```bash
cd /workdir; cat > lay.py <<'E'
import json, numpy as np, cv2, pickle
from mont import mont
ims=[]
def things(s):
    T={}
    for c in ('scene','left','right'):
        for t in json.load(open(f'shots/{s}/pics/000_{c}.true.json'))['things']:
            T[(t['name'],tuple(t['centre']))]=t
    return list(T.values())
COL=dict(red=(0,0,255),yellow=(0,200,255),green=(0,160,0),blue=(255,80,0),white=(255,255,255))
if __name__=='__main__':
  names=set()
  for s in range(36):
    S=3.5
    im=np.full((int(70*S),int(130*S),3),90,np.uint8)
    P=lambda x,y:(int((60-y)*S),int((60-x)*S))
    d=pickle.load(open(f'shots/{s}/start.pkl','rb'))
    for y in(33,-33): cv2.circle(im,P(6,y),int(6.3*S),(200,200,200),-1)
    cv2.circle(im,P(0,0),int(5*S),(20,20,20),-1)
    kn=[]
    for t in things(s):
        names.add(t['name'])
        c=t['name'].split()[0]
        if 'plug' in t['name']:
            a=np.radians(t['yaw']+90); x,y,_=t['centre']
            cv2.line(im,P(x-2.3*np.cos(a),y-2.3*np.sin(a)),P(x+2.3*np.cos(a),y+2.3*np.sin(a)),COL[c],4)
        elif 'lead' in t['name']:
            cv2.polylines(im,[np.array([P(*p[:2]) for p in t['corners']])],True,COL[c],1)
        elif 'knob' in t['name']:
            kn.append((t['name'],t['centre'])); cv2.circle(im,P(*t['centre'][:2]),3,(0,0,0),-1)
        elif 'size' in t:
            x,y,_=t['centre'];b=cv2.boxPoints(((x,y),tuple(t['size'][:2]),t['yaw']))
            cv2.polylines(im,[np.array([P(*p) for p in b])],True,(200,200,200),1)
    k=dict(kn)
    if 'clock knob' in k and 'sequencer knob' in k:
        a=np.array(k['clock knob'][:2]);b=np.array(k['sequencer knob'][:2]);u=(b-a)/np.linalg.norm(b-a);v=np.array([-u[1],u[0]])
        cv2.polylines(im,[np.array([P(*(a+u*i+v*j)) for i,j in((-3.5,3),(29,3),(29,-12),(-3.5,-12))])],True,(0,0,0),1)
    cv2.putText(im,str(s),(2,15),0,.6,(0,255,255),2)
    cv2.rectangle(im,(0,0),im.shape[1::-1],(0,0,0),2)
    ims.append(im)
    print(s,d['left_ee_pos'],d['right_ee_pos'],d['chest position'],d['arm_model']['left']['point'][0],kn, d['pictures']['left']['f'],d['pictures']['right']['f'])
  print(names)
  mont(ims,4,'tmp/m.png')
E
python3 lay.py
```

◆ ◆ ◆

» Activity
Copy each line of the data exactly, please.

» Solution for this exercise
```bash
cd /workdir; cat > lay.py <<'E'
import json, numpy as np, cv2, pickle
from mont import mont
ims=[]
def things(s):
    T={}
    for c in ('scene','left','right'):
        for t in json.load(open(f'shots/{s}/pics/000_{c}.true.json'))['things']:
            T[(t['name'],tuple(t['centre']))]=t
    return list(T.values())
COL=dict(red=(0,0,255),yellow=(0,200,255),green=(0,160,0),blue=(255,80,0),white=(255,255,255))
if __name__=='__main__':
  names=set()
  for s in range(36):
    S=3.5
    im=np.full((int(70*S),int(130*S),3),90,np.uint8)
    P=lambda x,y:(int((60-y)*S),int((60-x)*S))
    d=pickle.load(open(f'shots/{s}/start.pkl','rb'))
    for y in(33,-33): cv2.circle(im,P(6,y),int(6.3*S),(200,200,200),-1)
    cv2.circle(im,P(0,0),int(5*S),(20,20,20),-1)
    kn=[]
    for t in things(s):
        names.add(t['name'])
        c=t['name'].split()[0]
        if 'plug' in t['name']:
            a=np.radians(t['yaw']+90); x,y,_=t['centre']
            cv2.line(im,P(x-2.3*np.cos(a),y-2.3*np.sin(a)),P(x+2.3*np.cos(a),y+2.3*np.sin(a)),COL[c],4)
        elif 'lead' in t['name']:
            cv2.polylines(im,[np.array([P(*p[:2]) for p in t['corners']])],True,COL[c],1)
        elif 'knob' in t['name']:
            kn.append((t['name'],t['centre'])); cv2.circle(im,P(*t['centre'][:2]),3,(0,0,0),-1)
        elif 'size' in t:
            x,y,_=t['centre'];b=cv2.boxPoints(((x,y),tuple(t['size'][:2]),t['yaw']))
            cv2.polylines(im,[np.array([P(*p) for p in b])],True,(200,200,200),1)
    k=dict(kn)
    if 'clock knob' in k and 'sequencer knob' in k:
        a=np.array(k['clock knob'][:2]);b=np.array(k['sequencer knob'][:2]);u=(b-a)/np.linalg.norm(b-a);v=np.array([-u[1],u[0]])
        cv2.polylines(im,[np.array([P(*(a+u*i+v*j)) for i,j in((-3.5,3),(29,3),(29,-12),(-3.5,-12))])],True,(0,0,0),1)
    cv2.putText(im,str(s),(2,15),0,.6,(0,255,255),2)
    cv2.rectangle(im,(0,0),im.shape[1::-1],(0,0,0),2)
    ims.append(im)
    print(s,d['left_ee_pos'],d['right_ee_pos'],d['chest position'],d['arm_model']['left']['point'][0],kn, d['pictures']['left']['f'],d['pictures']['right']['f'])
  print(names)
  mont(ims,4,'tmp/m.png')
E
python3 lay.py
```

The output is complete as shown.